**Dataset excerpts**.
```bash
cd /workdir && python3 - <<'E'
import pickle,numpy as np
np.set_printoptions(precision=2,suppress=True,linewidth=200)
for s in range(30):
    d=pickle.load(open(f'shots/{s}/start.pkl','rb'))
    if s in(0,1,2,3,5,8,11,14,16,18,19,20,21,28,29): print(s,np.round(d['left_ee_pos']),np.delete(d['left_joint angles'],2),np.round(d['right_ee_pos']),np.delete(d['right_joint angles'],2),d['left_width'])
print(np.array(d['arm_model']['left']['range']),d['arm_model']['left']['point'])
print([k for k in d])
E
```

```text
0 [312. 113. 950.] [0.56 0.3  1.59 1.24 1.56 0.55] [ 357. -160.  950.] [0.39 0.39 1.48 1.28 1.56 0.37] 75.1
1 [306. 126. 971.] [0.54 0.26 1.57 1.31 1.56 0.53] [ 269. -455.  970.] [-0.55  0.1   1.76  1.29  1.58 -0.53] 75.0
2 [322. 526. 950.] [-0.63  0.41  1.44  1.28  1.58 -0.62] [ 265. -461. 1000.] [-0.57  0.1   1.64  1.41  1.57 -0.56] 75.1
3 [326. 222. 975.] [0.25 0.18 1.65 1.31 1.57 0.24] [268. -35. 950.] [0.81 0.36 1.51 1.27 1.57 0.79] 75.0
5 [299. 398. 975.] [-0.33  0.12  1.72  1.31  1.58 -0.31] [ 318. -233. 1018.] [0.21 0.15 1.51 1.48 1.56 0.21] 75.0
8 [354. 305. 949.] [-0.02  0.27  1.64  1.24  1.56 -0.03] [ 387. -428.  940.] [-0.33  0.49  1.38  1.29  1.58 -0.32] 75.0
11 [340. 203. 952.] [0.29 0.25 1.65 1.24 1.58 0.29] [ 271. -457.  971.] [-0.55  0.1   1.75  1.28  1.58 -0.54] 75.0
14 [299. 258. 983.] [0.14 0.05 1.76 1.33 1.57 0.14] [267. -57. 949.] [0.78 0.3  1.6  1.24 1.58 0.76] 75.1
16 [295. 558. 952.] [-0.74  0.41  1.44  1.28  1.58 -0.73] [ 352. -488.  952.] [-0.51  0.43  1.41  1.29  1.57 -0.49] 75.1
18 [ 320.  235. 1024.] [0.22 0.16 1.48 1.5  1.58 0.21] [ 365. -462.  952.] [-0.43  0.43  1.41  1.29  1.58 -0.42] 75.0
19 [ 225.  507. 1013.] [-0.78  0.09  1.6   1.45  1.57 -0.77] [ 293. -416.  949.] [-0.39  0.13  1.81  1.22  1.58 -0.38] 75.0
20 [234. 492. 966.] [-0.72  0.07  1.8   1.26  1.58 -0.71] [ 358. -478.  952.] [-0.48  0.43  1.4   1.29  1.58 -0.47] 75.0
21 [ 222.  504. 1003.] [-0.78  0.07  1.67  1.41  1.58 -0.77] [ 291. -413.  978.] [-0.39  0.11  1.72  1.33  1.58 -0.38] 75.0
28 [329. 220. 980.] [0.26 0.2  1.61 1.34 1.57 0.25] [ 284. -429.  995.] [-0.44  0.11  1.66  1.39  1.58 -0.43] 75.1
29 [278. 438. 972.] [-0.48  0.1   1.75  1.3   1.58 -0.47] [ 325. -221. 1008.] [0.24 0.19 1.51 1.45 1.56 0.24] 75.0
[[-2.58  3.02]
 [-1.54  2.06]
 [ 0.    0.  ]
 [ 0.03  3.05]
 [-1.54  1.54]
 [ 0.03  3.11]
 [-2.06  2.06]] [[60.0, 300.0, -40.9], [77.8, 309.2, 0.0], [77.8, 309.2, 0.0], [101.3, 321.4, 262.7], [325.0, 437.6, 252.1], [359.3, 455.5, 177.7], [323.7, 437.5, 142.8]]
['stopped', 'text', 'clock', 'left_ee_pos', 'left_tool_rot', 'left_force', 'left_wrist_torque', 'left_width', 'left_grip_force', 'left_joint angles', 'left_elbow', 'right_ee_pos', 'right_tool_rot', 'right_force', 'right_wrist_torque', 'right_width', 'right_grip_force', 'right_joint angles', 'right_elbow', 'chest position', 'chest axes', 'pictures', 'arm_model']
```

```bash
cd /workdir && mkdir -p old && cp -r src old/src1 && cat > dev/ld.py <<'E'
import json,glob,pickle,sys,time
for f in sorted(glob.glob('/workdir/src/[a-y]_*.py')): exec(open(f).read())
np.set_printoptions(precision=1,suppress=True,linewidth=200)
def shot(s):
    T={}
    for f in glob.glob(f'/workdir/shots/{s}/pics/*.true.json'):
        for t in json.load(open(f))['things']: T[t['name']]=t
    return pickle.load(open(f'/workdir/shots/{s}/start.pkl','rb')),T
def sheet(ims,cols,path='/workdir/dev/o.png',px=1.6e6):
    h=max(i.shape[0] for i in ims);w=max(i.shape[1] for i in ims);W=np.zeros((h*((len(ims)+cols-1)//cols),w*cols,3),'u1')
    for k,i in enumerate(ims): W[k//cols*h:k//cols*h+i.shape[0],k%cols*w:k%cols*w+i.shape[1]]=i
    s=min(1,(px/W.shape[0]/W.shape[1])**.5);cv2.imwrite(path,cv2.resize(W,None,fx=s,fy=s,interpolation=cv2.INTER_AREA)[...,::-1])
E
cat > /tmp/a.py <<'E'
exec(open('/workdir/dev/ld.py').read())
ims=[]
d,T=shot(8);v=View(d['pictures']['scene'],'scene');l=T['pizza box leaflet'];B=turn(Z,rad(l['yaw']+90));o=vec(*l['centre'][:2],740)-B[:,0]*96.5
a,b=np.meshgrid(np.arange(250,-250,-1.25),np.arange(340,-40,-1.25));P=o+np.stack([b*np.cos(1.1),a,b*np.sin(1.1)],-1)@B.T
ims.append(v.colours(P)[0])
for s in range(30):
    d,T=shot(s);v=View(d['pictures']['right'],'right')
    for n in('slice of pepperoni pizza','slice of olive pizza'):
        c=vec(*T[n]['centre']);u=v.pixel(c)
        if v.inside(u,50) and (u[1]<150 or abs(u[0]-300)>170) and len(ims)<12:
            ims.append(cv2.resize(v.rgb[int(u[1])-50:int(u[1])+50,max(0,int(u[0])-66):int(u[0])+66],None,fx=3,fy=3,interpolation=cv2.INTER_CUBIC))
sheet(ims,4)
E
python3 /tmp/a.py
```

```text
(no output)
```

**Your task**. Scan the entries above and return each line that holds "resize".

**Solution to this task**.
    s=min(1,(px/W.shape[0]/W.shape[1])**.5);cv2.imwrite(path,cv2.resize(W,None,fx=s,fy=s,interpolation=cv2.INTER_AREA)[...,::-1])
            ims.append(cv2.resize(v.rgb[int(u[1])-50:int(u[1])+50,max(0,int(u[0])-66):int(u[0])+66],None,fx=3,fy=3,interpolation=cv2.INTER_CUBIC))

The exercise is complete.